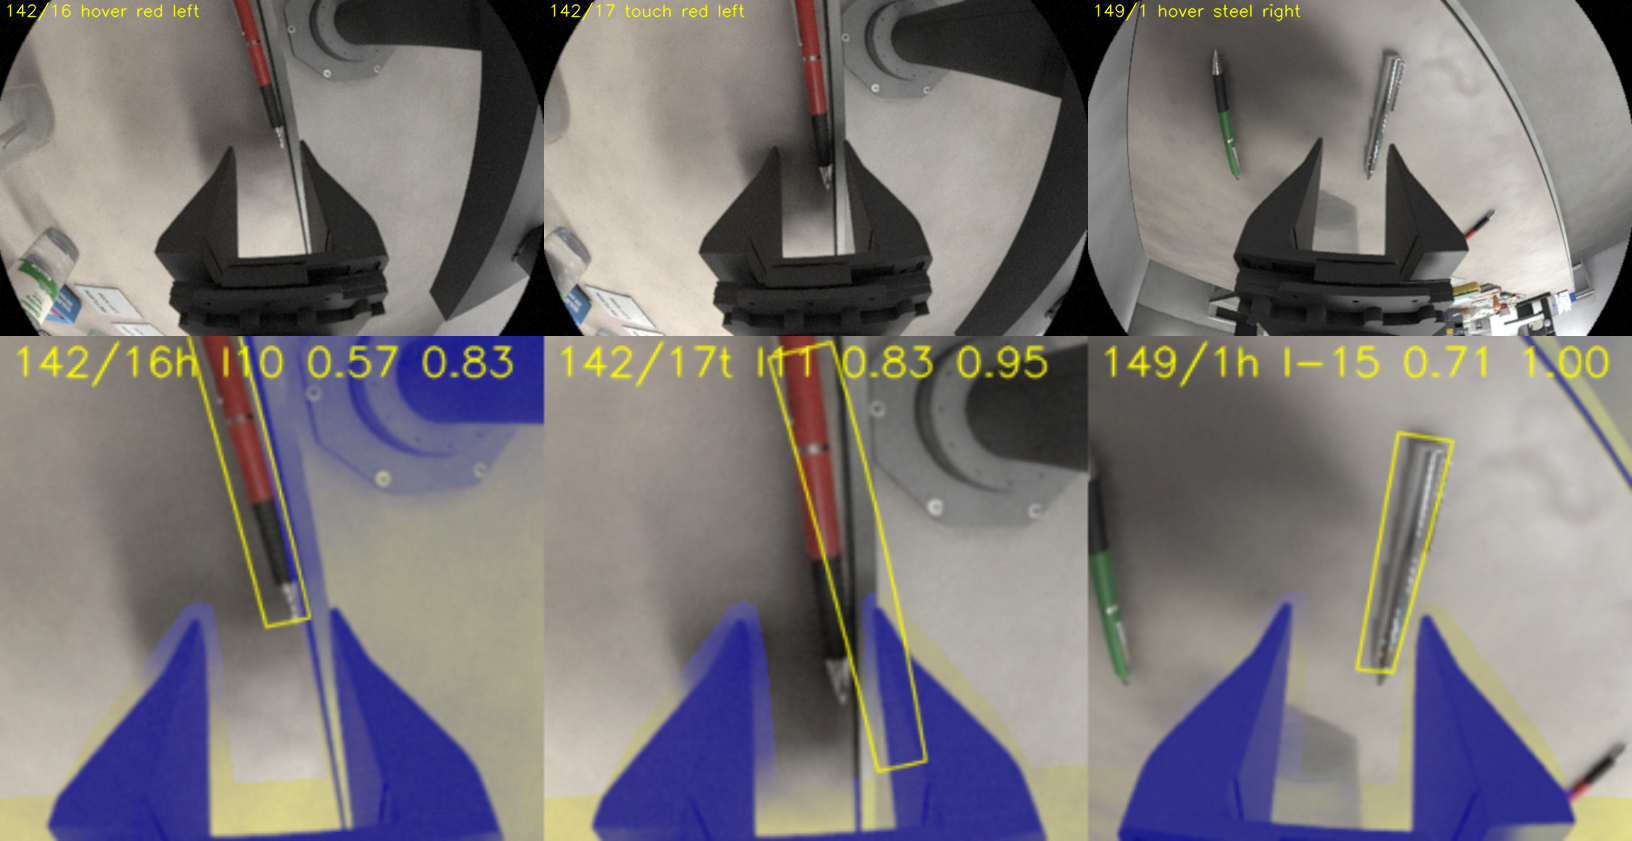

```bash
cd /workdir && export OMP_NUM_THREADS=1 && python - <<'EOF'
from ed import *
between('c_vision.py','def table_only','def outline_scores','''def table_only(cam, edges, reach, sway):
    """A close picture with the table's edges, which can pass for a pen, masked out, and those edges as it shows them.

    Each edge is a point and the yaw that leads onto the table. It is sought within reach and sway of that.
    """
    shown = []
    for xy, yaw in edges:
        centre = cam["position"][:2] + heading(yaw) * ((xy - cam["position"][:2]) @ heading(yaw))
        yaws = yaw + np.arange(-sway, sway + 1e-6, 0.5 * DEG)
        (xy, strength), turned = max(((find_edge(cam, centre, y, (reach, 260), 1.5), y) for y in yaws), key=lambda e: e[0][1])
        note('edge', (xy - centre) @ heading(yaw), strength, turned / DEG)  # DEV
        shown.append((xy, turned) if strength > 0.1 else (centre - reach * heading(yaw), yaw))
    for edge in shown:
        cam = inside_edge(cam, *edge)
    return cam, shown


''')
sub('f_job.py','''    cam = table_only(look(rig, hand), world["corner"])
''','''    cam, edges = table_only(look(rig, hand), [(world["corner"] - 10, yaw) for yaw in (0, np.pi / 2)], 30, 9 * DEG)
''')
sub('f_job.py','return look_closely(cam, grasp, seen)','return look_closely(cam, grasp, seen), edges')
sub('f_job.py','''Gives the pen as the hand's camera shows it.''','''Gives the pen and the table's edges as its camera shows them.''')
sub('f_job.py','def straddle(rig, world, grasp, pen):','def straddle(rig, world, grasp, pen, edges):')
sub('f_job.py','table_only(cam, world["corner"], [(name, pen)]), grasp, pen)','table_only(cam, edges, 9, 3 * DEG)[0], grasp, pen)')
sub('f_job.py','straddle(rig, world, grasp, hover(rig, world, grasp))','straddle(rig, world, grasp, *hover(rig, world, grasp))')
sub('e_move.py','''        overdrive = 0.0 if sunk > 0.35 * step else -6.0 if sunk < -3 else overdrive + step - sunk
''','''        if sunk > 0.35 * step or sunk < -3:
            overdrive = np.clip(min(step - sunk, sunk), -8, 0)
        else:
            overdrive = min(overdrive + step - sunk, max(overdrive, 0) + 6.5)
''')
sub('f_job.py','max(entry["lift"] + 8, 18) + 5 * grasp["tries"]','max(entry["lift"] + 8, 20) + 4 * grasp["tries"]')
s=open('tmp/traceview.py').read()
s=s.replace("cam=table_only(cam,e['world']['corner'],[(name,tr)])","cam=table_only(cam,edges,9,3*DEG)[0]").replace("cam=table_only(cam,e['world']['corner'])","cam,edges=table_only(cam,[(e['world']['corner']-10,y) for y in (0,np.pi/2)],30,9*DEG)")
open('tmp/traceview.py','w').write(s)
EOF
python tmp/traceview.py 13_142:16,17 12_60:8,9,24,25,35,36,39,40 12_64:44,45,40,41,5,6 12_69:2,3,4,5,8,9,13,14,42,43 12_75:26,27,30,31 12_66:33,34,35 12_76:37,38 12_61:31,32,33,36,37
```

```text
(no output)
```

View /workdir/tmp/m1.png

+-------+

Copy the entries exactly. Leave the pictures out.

```bash
cd /workdir && export OMP_NUM_THREADS=1 && python - <<'EOF'
from ed import *
between('c_vision.py','def table_only','def outline_scores','''def table_only(cam, edges, reach, sway):
    """A close picture with the table's edges, which can pass for a pen, masked out, and those edges as it shows them.

    Each edge is a point and the yaw that leads onto the table. It is sought within reach and sway of that.
    """
    shown = []
    for xy, yaw in edges:
        centre = cam["position"][:2] + heading(yaw) * ((xy - cam["position"][:2]) @ heading(yaw))
        yaws = yaw + np.arange(-sway, sway + 1e-6, 0.5 * DEG)
        (xy, strength), turned = max(((find_edge(cam, centre, y, (reach, 260), 1.5), y) for y in yaws), key=lambda e: e[0][1])
        note('edge', (xy - centre) @ heading(yaw), strength, turned / DEG)  # DEV
        shown.append((xy, turned) if strength > 0.1 else (centre - reach * heading(yaw), yaw))
    for edge in shown:
        cam = inside_edge(cam, *edge)
    return cam, shown


''')
sub('f_job.py','''    cam = table_only(look(rig, hand), world["corner"])
''','''    cam, edges = table_only(look(rig, hand), [(world["corner"] - 10, yaw) for yaw in (0, np.pi / 2)], 30, 9 * DEG)
''')
sub('f_job.py','return look_closely(cam, grasp, seen)','return look_closely(cam, grasp, seen), edges')
sub('f_job.py','''Gives the pen as the hand's camera shows it.''','''Gives the pen and the table's edges as its camera shows them.''')
sub('f_job.py','def straddle(rig, world, grasp, pen):','def straddle(rig, world, grasp, pen, edges):')
sub('f_job.py','table_only(cam, world["corner"], [(name, pen)]), grasp, pen)','table_only(cam, edges, 9, 3 * DEG)[0], grasp, pen)')
sub('f_job.py','straddle(rig, world, grasp, hover(rig, world, grasp))','straddle(rig, world, grasp, *hover(rig, world, grasp))')
sub('e_move.py','''        overdrive = 0.0 if sunk > 0.35 * step else -6.0 if sunk < -3 else overdrive + step - sunk
''','''        if sunk > 0.35 * step or sunk < -3:
            overdrive = np.clip(min(step - sunk, sunk), -8, 0)
        else:
            overdrive = min(overdrive + step - sunk, max(overdrive, 0) + 6.5)
''')
sub('f_job.py','max(entry["lift"] + 8, 18) + 5 * grasp["tries"]','max(entry["lift"] + 8, 20) + 4 * grasp["tries"]')
s=open('tmp/traceview.py').read()
s=s.replace("cam=table_only(cam,e['world']['corner'],[(name,tr)])","cam=table_only(cam,edges,9,3*DEG)[0]").replace("cam=table_only(cam,e['world']['corner'])","cam,edges=table_only(cam,[(e['world']['corner']-10,y) for y in (0,np.pi/2)],30,9*DEG)")
open('tmp/traceview.py','w').write(s)
EOF
python tmp/traceview.py 13_142:16,17 12_60:8,9,24,25,35,36,39,40 12_64:44,45,40,41,5,6 12_69:2,3,4,5,8,9,13,14,42,43 12_75:26,27,30,31 12_66:33,34,35 12_76:37,38 12_61:31,32,33,36,37
```

```text
(no output)
```

View /workdir/tmp/m1.png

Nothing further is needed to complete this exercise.